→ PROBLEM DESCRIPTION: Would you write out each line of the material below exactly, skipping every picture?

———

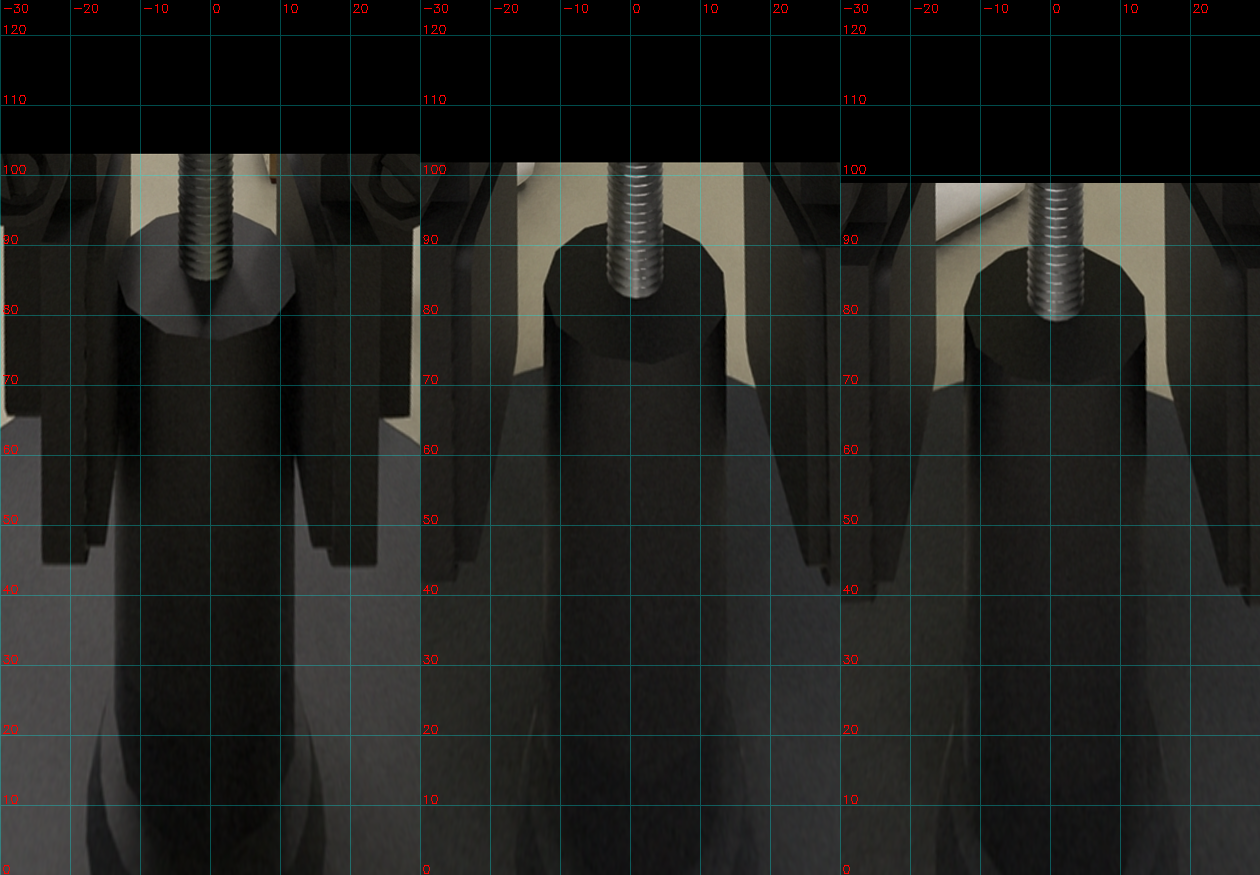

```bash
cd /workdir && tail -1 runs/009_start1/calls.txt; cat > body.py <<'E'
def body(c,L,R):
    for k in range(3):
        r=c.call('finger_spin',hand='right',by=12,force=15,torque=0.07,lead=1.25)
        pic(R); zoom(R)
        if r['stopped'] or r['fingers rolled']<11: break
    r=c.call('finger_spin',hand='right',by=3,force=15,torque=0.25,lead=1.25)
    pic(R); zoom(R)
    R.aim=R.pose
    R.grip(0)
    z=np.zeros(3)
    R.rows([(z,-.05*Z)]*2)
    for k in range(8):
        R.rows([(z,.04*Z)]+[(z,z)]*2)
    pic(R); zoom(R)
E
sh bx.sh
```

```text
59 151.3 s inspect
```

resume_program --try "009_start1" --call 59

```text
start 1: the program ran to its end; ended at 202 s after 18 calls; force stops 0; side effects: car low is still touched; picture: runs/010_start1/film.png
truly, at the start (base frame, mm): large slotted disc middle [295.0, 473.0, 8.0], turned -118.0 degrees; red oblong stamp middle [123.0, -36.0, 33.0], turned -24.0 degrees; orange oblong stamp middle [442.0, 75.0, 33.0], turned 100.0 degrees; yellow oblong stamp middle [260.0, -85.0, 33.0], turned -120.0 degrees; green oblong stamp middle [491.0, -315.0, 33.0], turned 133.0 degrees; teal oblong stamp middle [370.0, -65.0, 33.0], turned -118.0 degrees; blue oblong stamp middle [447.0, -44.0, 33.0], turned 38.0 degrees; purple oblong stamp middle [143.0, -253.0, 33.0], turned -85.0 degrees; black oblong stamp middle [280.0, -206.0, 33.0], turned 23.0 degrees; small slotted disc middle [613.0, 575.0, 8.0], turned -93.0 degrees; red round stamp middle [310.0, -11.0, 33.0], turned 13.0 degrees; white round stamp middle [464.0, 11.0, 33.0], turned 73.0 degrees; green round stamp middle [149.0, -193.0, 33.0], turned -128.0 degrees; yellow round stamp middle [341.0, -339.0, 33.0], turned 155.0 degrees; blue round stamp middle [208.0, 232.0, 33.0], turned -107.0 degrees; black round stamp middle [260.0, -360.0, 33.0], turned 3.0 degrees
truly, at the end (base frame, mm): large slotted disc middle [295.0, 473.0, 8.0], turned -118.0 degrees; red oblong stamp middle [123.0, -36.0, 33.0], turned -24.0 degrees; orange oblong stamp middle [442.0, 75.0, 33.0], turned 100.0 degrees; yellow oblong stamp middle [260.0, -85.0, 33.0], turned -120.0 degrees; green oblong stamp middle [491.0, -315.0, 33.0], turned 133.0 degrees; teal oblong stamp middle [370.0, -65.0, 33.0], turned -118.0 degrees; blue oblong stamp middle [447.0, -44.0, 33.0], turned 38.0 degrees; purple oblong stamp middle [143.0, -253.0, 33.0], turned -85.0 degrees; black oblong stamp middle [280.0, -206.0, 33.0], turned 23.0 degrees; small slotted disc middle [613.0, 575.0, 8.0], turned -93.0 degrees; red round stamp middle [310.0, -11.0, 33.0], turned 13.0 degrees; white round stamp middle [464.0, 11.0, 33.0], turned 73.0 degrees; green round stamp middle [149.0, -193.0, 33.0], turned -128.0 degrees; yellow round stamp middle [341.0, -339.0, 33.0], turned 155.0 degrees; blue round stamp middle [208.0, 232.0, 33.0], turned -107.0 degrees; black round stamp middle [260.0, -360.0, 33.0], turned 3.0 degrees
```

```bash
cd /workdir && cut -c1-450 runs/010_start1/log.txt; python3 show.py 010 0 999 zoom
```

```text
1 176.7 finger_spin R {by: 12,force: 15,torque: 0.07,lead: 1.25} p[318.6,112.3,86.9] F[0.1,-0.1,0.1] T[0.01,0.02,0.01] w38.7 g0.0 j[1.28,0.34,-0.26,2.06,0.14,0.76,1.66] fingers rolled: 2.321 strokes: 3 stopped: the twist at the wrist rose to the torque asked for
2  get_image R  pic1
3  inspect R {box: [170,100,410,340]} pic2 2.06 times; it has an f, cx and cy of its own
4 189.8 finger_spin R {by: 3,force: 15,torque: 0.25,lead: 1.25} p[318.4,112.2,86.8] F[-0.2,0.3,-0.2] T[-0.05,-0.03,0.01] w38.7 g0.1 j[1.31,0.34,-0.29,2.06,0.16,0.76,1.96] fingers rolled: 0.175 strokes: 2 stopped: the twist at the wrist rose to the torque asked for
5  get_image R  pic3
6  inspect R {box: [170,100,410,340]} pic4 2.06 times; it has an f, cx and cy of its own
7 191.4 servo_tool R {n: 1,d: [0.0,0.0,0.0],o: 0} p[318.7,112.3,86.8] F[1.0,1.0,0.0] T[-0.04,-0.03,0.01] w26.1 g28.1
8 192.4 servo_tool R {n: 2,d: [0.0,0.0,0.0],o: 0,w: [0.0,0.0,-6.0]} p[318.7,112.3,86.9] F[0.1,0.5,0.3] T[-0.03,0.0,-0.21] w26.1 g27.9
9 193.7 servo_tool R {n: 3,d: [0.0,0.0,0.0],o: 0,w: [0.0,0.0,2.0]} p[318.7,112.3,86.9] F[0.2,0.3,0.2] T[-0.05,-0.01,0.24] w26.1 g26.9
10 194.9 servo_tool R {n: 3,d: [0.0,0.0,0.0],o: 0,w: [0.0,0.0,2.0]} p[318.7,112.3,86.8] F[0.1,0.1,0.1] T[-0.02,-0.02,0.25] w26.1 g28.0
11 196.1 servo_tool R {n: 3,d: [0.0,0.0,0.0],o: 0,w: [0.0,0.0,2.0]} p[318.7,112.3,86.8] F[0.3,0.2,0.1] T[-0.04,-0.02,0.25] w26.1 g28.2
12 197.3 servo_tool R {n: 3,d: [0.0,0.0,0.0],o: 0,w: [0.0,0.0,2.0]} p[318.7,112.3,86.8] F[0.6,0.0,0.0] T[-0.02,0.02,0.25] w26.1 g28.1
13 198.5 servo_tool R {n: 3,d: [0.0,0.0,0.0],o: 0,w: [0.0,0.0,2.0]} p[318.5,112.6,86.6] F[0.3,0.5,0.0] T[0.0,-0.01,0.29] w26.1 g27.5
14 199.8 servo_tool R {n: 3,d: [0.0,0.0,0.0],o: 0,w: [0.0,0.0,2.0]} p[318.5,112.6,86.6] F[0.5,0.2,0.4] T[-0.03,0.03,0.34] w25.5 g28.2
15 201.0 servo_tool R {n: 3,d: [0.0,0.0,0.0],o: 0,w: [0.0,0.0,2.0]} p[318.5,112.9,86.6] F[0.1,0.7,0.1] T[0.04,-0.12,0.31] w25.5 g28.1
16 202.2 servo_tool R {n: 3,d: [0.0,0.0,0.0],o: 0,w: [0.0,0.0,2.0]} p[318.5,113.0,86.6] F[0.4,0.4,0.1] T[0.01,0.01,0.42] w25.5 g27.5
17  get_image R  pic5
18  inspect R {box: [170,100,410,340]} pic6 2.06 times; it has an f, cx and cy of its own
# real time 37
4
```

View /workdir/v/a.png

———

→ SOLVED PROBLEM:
```bash
cd /workdir && tail -1 runs/009_start1/calls.txt; cat > body.py <<'E'
def body(c,L,R):
    for k in range(3):
        r=c.call('finger_spin',hand='right',by=12,force=15,torque=0.07,lead=1.25)
        pic(R); zoom(R)
        if r['stopped'] or r['fingers rolled']<11: break
    r=c.call('finger_spin',hand='right',by=3,force=15,torque=0.25,lead=1.25)
    pic(R); zoom(R)
    R.aim=R.pose
    R.grip(0)
    z=np.zeros(3)
    R.rows([(z,-.05*Z)]*2)
    for k in range(8):
        R.rows([(z,.04*Z)]+[(z,z)]*2)
    pic(R); zoom(R)
E
sh bx.sh
```

```text
59 151.3 s inspect
```

resume_program --try "009_start1" --call 59

```text
start 1: the program ran to its end; ended at 202 s after 18 calls; force stops 0; side effects: car low is still touched; picture: runs/010_start1/film.png
truly, at the start (base frame, mm): large slotted disc middle [295.0, 473.0, 8.0], turned -118.0 degrees; red oblong stamp middle [123.0, -36.0, 33.0], turned -24.0 degrees; orange oblong stamp middle [442.0, 75.0, 33.0], turned 100.0 degrees; yellow oblong stamp middle [260.0, -85.0, 33.0], turned -120.0 degrees; green oblong stamp middle [491.0, -315.0, 33.0], turned 133.0 degrees; teal oblong stamp middle [370.0, -65.0, 33.0], turned -118.0 degrees; blue oblong stamp middle [447.0, -44.0, 33.0], turned 38.0 degrees; purple oblong stamp middle [143.0, -253.0, 33.0], turned -85.0 degrees; black oblong stamp middle [280.0, -206.0, 33.0], turned 23.0 degrees; small slotted disc middle [613.0, 575.0, 8.0], turned -93.0 degrees; red round stamp middle [310.0, -11.0, 33.0], turned 13.0 degrees; white round stamp middle [464.0, 11.0, 33.0], turned 73.0 degrees; green round stamp middle [149.0, -193.0, 33.0], turned -128.0 degrees; yellow round stamp middle [341.0, -339.0, 33.0], turned 155.0 degrees; blue round stamp middle [208.0, 232.0, 33.0], turned -107.0 degrees; black round stamp middle [260.0, -360.0, 33.0], turned 3.0 degrees
truly, at the end (base frame, mm): large slotted disc middle [295.0, 473.0, 8.0], turned -118.0 degrees; red oblong stamp middle [123.0, -36.0, 33.0], turned -24.0 degrees; orange oblong stamp middle [442.0, 75.0, 33.0], turned 100.0 degrees; yellow oblong stamp middle [260.0, -85.0, 33.0], turned -120.0 degrees; green oblong stamp middle [491.0, -315.0, 33.0], turned 133.0 degrees; teal oblong stamp middle [370.0, -65.0, 33.0], turned -118.0 degrees; blue oblong stamp middle [447.0, -44.0, 33.0], turned 38.0 degrees; purple oblong stamp middle [143.0, -253.0, 33.0], turned -85.0 degrees; black oblong stamp middle [280.0, -206.0, 33.0], turned 23.0 degrees; small slotted disc middle [613.0, 575.0, 8.0], turned -93.0 degrees; red round stamp middle [310.0, -11.0, 33.0], turned 13.0 degrees; white round stamp middle [464.0, 11.0, 33.0], turned 73.0 degrees; green round stamp middle [149.0, -193.0, 33.0], turned -128.0 degrees; yellow round stamp middle [341.0, -339.0, 33.0], turned 155.0 degrees; blue round stamp middle [208.0, 232.0, 33.0], turned -107.0 degrees; black round stamp middle [260.0, -360.0, 33.0], turned 3.0 degrees
```

```bash
cd /workdir && cut -c1-450 runs/010_start1/log.txt; python3 show.py 010 0 999 zoom
```

```text
1 176.7 finger_spin R {by: 12,force: 15,torque: 0.07,lead: 1.25} p[318.6,112.3,86.9] F[0.1,-0.1,0.1] T[0.01,0.02,0.01] w38.7 g0.0 j[1.28,0.34,-0.26,2.06,0.14,0.76,1.66] fingers rolled: 2.321 strokes: 3 stopped: the twist at the wrist rose to the torque asked for
2  get_image R  pic1
3  inspect R {box: [170,100,410,340]} pic2 2.06 times; it has an f, cx and cy of its own
4 189.8 finger_spin R {by: 3,force: 15,torque: 0.25,lead: 1.25} p[318.4,112.2,86.8] F[-0.2,0.3,-0.2] T[-0.05,-0.03,0.01] w38.7 g0.1 j[1.31,0.34,-0.29,2.06,0.16,0.76,1.96] fingers rolled: 0.175 strokes: 2 stopped: the twist at the wrist rose to the torque asked for
5  get_image R  pic3
6  inspect R {box: [170,100,410,340]} pic4 2.06 times; it has an f, cx and cy of its own
7 191.4 servo_tool R {n: 1,d: [0.0,0.0,0.0],o: 0} p[318.7,112.3,86.8] F[1.0,1.0,0.0] T[-0.04,-0.03,0.01] w26.1 g28.1
8 192.4 servo_tool R {n: 2,d: [0.0,0.0,0.0],o: 0,w: [0.0,0.0,-6.0]} p[318.7,112.3,86.9] F[0.1,0.5,0.3] T[-0.03,0.0,-0.21] w26.1 g27.9
9 193.7 servo_tool R {n: 3,d: [0.0,0.0,0.0],o: 0,w: [0.0,0.0,2.0]} p[318.7,112.3,86.9] F[0.2,0.3,0.2] T[-0.05,-0.01,0.24] w26.1 g26.9
10 194.9 servo_tool R {n: 3,d: [0.0,0.0,0.0],o: 0,w: [0.0,0.0,2.0]} p[318.7,112.3,86.8] F[0.1,0.1,0.1] T[-0.02,-0.02,0.25] w26.1 g28.0
11 196.1 servo_tool R {n: 3,d: [0.0,0.0,0.0],o: 0,w: [0.0,0.0,2.0]} p[318.7,112.3,86.8] F[0.3,0.2,0.1] T[-0.04,-0.02,0.25] w26.1 g28.2
12 197.3 servo_tool R {n: 3,d: [0.0,0.0,0.0],o: 0,w: [0.0,0.0,2.0]} p[318.7,112.3,86.8] F[0.6,0.0,0.0] T[-0.02,0.02,0.25] w26.1 g28.1
13 198.5 servo_tool R {n: 3,d: [0.0,0.0,0.0],o: 0,w: [0.0,0.0,2.0]} p[318.5,112.6,86.6] F[0.3,0.5,0.0] T[0.0,-0.01,0.29] w26.1 g27.5
14 199.8 servo_tool R {n: 3,d: [0.0,0.0,0.0],o: 0,w: [0.0,0.0,2.0]} p[318.5,112.6,86.6] F[0.5,0.2,0.4] T[-0.03,0.03,0.34] w25.5 g28.2
15 201.0 servo_tool R {n: 3,d: [0.0,0.0,0.0],o: 0,w: [0.0,0.0,2.0]} p[318.5,112.9,86.6] F[0.1,0.7,0.1] T[0.04,-0.12,0.31] w25.5 g28.1
16 202.2 servo_tool R {n: 3,d: [0.0,0.0,0.0],o: 0,w: [0.0,0.0,2.0]} p[318.5,113.0,86.6] F[0.4,0.4,0.1] T[0.01,0.01,0.42] w25.5 g27.5
17  get_image R  pic5
18  inspect R {box: [170,100,410,340]} pic6 2.06 times; it has an f, cx and cy of its own
# real time 37
4
```

View /workdir/v/a.png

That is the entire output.